Pero es que de hecho no es fácil culpar a alguien por hacer lo que se supone debe hacer, es difícil culpar a un empresario por querer hacer el máximo de dinero en el mínimo de tiempo dentro del marco legal; de hecho están impulsados a ello. Y si pueden, es porque la legislación lo permite, y el consumidor no sólo lo acoge, si no que lo celebra, cuanto más barato mejor; pero ¿a qué precio?
Y eso es lo peor, y lo mejor también: la última palabra la tiene el consumidor. Los consumidores podemos llamarles la atención, bien enviando cartas expresando las preocupaciones, bien dejando de comprar sus productos. En vez de comprar a las empresas que han facilitado el sustrato ideal para la aparición de nuevas enfermedades (y la AH1N1 es sólo una de varias enfermedades que han surgido de la producción industrial de animales), los consumidores bien pueden comprar carne de cerdo a productores locales que críen a sus cerdos en mejores condiciones que las de las fábricas de carne. Productores, por ejemplo, de carne ecológica, o de cerdos criados en condiciones de libertad. De eso trata el consumo responsable. A parte queda la cuestión de la cantidad de ingesta de carne del ciudadano medio, que también incide directamente en el riego de surgimiento y transmisión de enfermedades.

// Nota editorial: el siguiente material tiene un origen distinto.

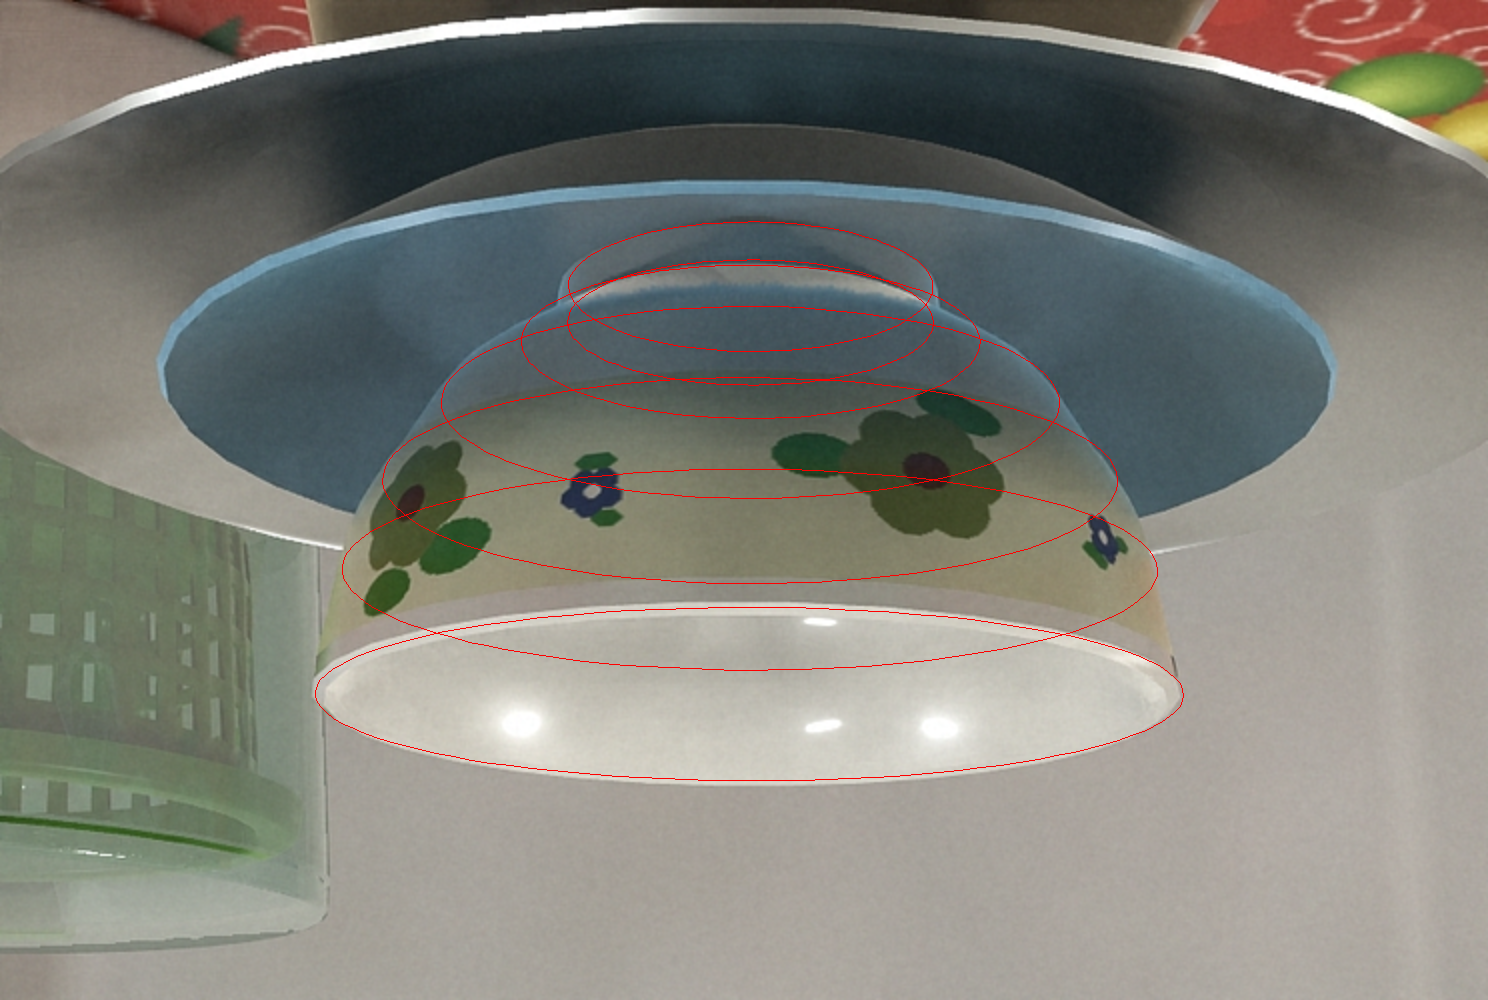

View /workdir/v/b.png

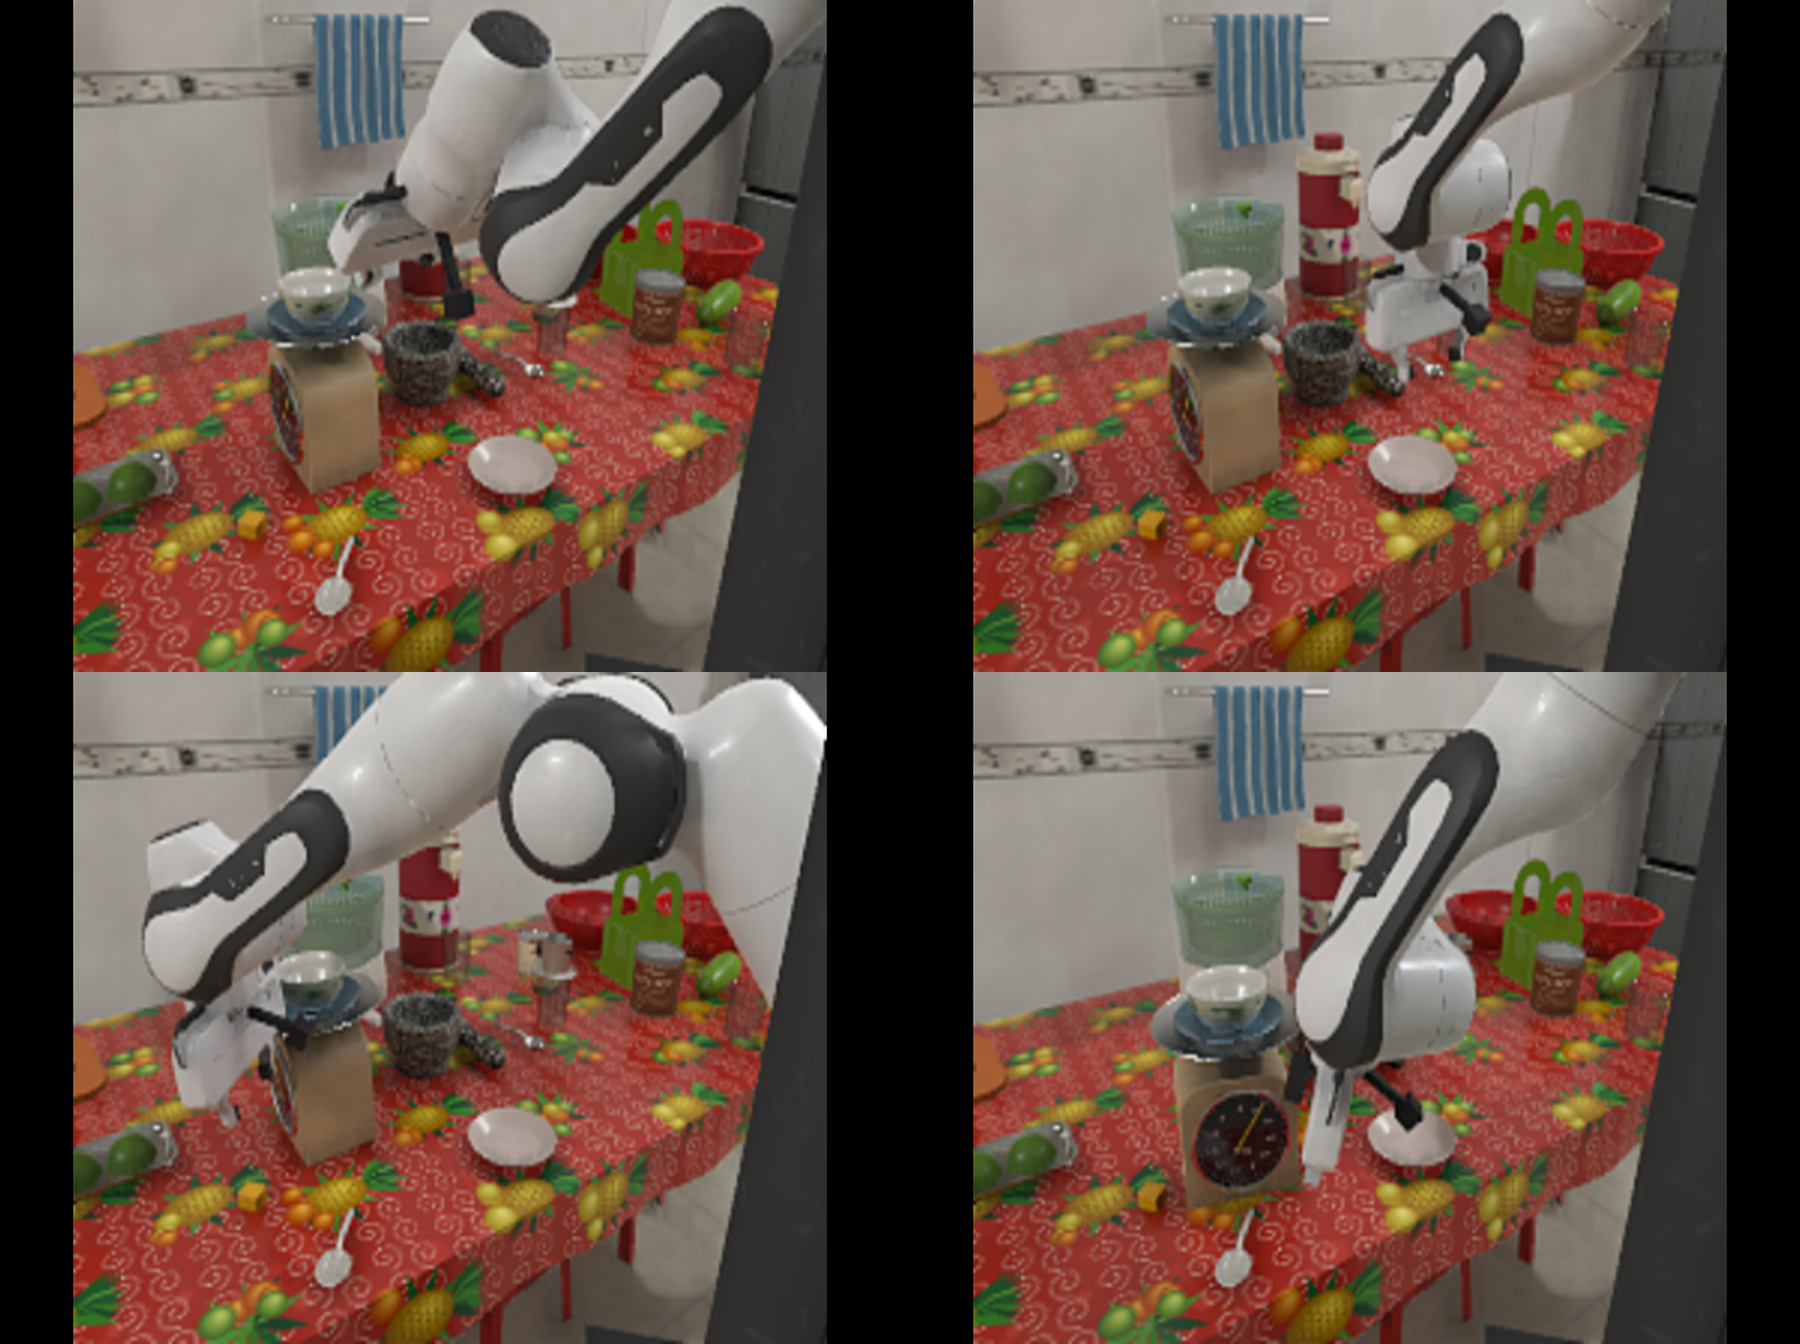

Muchos, por ejemplo, se dicen preocupados por el maltrato a los animales, o se erigen adoradores de sus mascotas, otros dicen preocuparse del medio ambiente, sin embargo, en sus acciones se manifiesta que no parece preocuparles el hecho de que la carne de cerdo que consumen llegue a sus mesas por procesos de producción moralmente cuestionables. Muchos consumidores prefieren poner de lado sus valores morales al comer y actúan movidos básicamente por el interés de su bolsillo, o en ocasiones sólo por el sabor de un jamón serrano... o incluso por el de un frankfurt.
Hoy en día hay una clara disociación entre los valores morales que decimos sostener y nuestras acciones a la hora de comprar; siendo el acto de comprar uno de los de mayor impacto acumulado que tendremos en nuestras vidas enmarcadas en un sistema capitalista. Con cada compra estamos sustentando una familia o una multinacional, desarrollando un modelo de producción, financiando una moral para hacer las cosas, soportando una filosofía, y, por eso, construyendo una ética. Son nuestras compras las que marcarán el rumbo del futuro cercano que legaremos a nuestros hijos.